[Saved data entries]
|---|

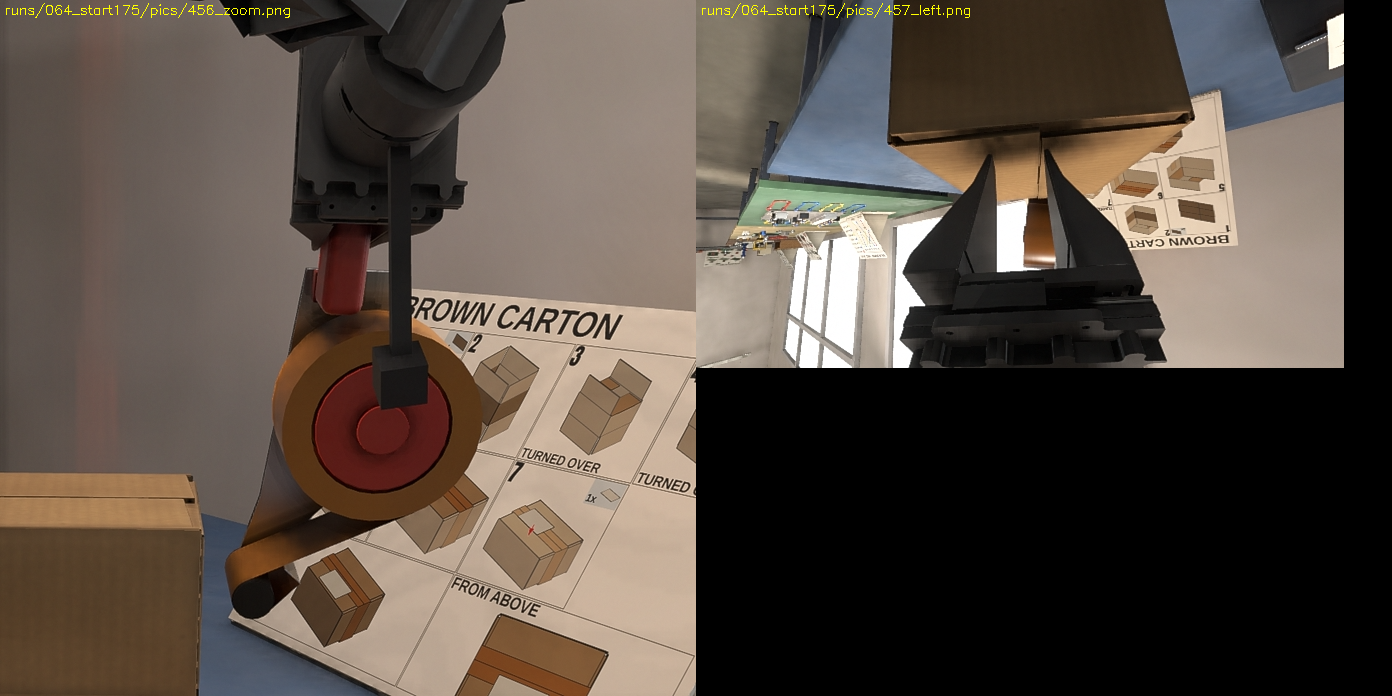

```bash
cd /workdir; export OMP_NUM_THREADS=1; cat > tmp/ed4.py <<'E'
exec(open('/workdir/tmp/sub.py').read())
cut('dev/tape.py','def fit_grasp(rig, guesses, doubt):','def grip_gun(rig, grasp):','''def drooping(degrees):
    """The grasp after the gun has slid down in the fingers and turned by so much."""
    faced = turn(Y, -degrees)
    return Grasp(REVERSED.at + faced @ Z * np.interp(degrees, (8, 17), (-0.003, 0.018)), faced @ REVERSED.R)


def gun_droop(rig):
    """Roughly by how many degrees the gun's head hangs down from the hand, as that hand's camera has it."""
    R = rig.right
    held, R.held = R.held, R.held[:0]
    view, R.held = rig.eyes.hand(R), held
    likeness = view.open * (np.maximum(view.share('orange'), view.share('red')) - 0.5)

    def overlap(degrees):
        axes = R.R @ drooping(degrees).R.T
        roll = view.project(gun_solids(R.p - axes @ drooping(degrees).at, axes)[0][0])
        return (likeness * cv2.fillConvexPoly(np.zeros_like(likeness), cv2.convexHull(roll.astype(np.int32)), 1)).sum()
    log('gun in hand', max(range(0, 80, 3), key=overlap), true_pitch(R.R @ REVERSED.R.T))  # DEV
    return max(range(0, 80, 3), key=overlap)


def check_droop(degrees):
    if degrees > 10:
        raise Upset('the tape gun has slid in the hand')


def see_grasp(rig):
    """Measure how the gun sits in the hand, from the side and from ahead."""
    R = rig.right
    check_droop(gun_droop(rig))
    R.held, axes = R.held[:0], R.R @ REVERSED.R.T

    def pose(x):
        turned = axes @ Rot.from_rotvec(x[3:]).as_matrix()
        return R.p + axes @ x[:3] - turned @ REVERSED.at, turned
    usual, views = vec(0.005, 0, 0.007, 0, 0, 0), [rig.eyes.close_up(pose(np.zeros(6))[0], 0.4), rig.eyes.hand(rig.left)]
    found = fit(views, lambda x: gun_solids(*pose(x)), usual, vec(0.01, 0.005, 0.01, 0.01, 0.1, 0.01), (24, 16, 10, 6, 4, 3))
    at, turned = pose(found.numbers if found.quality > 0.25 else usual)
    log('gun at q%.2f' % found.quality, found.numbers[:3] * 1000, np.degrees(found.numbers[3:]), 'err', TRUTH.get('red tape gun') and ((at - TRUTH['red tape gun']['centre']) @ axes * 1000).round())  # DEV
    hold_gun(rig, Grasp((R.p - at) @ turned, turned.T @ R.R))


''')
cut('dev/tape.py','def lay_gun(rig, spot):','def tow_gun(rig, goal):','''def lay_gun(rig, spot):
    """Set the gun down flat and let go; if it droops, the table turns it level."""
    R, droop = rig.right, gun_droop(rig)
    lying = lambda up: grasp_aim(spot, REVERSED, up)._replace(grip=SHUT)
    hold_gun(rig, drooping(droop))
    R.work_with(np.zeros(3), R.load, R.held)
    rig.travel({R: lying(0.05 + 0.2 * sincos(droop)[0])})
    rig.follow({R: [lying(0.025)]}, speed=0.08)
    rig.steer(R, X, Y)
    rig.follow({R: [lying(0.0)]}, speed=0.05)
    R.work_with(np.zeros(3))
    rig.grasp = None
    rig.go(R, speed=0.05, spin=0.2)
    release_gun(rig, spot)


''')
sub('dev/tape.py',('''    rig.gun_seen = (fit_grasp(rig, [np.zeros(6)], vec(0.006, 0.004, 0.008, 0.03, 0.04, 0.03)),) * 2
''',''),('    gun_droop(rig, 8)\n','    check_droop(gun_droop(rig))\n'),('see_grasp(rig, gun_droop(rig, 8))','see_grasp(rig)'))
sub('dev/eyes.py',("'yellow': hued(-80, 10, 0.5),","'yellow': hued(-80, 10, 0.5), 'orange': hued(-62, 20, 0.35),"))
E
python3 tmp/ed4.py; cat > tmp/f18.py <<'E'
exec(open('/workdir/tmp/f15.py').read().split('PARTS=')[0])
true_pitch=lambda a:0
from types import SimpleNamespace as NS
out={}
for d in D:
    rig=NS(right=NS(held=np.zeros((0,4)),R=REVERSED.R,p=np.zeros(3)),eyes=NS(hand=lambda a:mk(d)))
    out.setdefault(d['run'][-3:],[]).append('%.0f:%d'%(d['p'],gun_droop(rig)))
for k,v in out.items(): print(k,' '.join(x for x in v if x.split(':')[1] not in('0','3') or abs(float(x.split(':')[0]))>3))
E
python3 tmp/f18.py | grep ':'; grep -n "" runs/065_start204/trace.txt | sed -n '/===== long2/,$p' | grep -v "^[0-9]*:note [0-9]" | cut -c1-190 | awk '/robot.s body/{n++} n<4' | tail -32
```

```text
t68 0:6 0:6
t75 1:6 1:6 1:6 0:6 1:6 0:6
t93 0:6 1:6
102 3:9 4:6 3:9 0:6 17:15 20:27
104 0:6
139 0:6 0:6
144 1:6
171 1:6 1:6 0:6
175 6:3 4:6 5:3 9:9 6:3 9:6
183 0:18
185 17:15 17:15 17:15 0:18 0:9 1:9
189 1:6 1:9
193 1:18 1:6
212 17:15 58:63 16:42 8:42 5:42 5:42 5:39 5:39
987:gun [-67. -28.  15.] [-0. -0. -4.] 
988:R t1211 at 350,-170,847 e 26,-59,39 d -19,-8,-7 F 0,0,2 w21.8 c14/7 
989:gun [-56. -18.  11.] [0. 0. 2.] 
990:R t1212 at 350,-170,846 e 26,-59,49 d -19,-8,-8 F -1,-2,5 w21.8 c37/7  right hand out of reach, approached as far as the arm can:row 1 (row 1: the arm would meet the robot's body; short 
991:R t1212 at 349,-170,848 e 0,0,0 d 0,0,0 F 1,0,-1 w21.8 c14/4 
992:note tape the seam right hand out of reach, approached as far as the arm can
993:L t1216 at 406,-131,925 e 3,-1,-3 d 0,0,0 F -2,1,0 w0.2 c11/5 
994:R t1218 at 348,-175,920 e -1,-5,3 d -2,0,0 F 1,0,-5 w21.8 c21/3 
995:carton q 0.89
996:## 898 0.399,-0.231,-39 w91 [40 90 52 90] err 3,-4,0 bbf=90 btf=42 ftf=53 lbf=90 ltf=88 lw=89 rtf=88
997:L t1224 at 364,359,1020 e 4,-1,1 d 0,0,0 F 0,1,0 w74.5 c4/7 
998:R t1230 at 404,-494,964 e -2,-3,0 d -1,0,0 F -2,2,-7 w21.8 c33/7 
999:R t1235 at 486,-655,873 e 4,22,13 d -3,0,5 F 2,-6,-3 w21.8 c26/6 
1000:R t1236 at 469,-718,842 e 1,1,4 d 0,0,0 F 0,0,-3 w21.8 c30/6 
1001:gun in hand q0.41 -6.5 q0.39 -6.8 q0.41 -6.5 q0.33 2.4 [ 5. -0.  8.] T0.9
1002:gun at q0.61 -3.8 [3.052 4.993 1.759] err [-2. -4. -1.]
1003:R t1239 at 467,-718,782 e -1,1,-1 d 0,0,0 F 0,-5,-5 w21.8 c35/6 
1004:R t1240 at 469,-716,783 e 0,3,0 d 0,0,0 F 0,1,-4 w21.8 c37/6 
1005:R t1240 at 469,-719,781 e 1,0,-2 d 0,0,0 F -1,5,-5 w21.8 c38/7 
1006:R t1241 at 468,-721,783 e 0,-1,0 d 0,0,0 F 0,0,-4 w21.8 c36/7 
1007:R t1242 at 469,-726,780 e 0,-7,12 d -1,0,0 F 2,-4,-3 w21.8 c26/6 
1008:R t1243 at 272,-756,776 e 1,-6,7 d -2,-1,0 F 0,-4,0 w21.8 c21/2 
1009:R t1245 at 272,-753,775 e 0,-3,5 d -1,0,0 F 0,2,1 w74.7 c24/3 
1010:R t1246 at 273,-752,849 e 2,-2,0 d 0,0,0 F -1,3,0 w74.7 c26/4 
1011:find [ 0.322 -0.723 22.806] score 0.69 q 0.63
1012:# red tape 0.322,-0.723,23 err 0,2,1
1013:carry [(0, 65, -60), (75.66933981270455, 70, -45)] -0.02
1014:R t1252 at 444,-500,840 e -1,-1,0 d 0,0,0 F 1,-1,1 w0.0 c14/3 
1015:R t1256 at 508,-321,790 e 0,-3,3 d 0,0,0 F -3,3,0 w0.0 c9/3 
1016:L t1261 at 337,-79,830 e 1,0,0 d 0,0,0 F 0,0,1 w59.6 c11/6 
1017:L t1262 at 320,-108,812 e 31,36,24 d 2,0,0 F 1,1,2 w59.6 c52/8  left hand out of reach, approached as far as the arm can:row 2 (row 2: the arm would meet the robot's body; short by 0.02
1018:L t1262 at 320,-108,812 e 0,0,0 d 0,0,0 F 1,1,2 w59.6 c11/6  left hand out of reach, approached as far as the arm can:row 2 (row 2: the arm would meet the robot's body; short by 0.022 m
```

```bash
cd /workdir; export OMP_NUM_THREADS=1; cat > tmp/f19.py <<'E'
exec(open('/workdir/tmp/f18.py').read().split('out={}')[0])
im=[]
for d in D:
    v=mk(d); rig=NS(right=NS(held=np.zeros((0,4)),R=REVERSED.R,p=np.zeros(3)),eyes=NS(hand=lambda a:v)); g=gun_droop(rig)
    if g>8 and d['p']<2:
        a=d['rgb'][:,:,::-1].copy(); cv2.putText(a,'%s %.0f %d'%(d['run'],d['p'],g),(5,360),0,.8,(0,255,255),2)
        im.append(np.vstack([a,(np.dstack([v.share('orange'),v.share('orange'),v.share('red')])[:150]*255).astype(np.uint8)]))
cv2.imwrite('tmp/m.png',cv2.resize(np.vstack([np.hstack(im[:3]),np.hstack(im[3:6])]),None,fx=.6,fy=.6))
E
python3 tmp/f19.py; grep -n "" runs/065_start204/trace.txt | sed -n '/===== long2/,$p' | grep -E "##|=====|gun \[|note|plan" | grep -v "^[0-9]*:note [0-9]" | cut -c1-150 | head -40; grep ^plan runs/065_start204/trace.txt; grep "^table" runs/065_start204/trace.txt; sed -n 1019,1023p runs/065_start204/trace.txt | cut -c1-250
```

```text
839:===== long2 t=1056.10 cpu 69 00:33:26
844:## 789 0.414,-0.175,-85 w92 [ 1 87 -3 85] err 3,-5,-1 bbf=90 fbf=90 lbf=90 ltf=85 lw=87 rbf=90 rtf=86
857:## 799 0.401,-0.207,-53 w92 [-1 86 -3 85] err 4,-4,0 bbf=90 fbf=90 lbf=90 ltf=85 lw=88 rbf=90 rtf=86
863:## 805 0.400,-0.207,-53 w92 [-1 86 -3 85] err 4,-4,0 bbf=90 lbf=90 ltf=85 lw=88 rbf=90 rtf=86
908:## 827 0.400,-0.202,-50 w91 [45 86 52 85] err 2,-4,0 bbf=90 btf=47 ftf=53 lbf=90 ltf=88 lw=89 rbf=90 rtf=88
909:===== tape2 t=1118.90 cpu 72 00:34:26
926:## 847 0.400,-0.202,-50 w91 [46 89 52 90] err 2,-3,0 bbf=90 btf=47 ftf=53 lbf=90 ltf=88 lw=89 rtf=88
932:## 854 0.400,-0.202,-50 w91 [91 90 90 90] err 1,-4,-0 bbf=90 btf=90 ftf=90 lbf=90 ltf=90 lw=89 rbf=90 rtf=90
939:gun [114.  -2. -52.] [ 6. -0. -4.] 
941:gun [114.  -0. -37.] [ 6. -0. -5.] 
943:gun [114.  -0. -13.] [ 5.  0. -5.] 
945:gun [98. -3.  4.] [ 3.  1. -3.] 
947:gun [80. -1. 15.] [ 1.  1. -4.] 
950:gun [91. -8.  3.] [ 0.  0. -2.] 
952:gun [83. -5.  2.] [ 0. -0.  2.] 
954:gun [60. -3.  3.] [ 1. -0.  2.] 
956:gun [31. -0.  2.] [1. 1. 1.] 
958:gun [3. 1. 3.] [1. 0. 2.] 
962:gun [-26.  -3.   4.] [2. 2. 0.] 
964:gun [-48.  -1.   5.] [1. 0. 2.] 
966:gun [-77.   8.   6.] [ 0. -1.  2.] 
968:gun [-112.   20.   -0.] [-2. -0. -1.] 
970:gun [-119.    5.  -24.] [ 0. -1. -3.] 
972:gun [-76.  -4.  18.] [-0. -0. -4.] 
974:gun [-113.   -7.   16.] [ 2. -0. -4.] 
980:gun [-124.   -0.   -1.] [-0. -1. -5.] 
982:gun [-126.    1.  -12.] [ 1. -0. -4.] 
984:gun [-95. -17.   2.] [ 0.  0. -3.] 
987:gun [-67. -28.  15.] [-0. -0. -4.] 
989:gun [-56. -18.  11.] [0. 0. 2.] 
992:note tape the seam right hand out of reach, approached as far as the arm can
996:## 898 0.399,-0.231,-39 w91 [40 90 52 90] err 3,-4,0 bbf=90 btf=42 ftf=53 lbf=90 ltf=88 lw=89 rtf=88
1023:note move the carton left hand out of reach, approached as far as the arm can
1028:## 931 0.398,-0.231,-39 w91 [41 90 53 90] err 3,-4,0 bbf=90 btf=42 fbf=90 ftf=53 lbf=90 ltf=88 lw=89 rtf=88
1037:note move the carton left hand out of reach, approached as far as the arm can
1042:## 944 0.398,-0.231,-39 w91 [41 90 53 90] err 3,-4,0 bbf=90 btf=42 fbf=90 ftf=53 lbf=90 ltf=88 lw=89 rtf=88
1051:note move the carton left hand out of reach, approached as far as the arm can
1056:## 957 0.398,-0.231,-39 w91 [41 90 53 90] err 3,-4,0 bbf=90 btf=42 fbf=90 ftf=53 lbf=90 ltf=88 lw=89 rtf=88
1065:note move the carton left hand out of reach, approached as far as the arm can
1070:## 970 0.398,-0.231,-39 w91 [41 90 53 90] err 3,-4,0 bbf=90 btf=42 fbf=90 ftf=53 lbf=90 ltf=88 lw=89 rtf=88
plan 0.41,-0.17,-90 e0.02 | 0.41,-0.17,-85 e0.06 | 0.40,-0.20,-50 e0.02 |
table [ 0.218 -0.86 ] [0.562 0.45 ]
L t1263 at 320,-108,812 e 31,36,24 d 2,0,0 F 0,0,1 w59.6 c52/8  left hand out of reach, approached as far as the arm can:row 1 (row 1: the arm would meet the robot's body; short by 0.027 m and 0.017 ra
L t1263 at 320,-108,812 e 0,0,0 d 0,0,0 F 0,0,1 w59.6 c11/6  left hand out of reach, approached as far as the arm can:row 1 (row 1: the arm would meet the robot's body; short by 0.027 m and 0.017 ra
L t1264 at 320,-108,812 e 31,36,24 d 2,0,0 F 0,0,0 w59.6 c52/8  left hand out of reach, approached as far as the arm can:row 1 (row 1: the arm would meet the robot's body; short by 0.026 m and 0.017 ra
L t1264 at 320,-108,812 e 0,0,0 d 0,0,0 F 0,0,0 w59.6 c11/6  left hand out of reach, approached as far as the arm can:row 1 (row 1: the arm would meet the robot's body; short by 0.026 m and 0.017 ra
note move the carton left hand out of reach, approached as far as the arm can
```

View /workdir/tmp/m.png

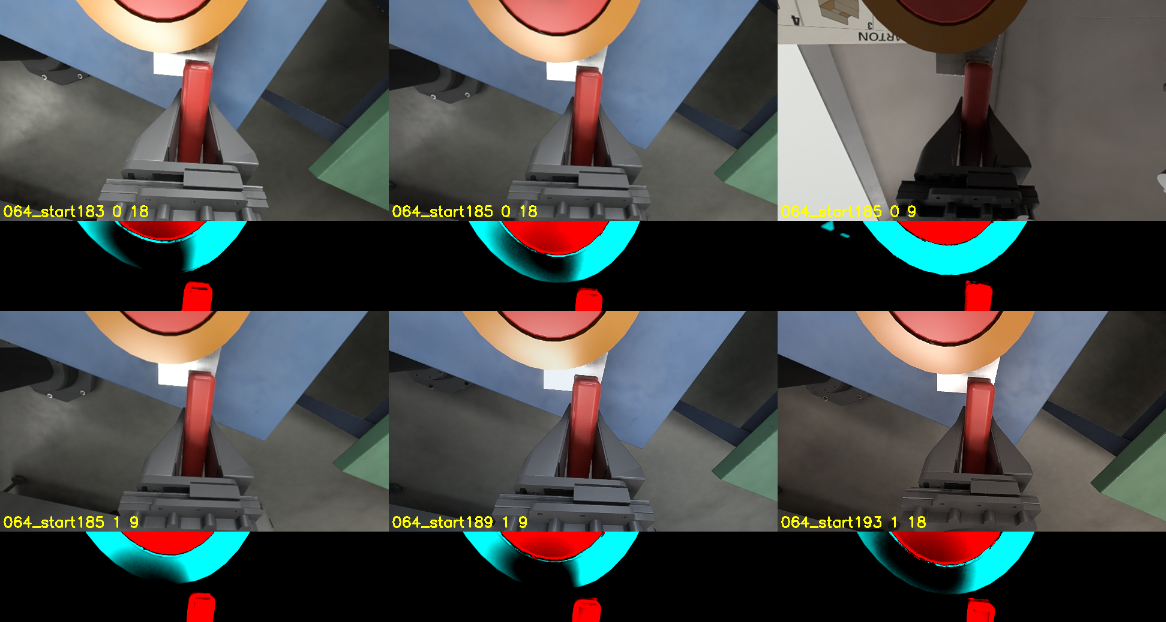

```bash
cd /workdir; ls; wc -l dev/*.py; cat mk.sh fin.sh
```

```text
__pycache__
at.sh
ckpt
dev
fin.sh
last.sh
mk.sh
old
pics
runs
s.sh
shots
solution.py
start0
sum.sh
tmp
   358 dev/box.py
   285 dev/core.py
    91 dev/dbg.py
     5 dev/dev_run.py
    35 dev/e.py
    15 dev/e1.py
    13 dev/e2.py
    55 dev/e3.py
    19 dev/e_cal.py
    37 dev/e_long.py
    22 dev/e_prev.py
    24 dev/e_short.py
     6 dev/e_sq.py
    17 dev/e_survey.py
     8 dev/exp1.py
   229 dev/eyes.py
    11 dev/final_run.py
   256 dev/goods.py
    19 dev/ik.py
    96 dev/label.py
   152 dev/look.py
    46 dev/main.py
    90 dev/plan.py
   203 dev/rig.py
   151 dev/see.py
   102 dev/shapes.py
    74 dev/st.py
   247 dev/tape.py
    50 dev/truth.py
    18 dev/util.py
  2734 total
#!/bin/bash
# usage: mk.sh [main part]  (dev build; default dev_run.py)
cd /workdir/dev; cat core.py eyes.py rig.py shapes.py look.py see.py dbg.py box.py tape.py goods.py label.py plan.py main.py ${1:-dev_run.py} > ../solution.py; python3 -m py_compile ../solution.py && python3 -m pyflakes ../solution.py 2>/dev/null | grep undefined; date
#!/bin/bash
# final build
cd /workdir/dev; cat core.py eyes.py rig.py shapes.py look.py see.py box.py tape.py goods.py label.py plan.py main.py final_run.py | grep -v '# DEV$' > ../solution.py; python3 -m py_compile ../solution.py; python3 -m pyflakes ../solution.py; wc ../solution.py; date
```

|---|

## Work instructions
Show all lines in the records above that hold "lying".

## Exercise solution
    lying = lambda up: grasp_aim(spot, REVERSED, up)._replace(grip=SHUT)
    rig.travel({R: lying(0.05 + 0.2 * sincos(droop)[0])})
    rig.follow({R: [lying(0.025)]}, speed=0.08)
    rig.follow({R: [lying(0.0)]}, speed=0.05)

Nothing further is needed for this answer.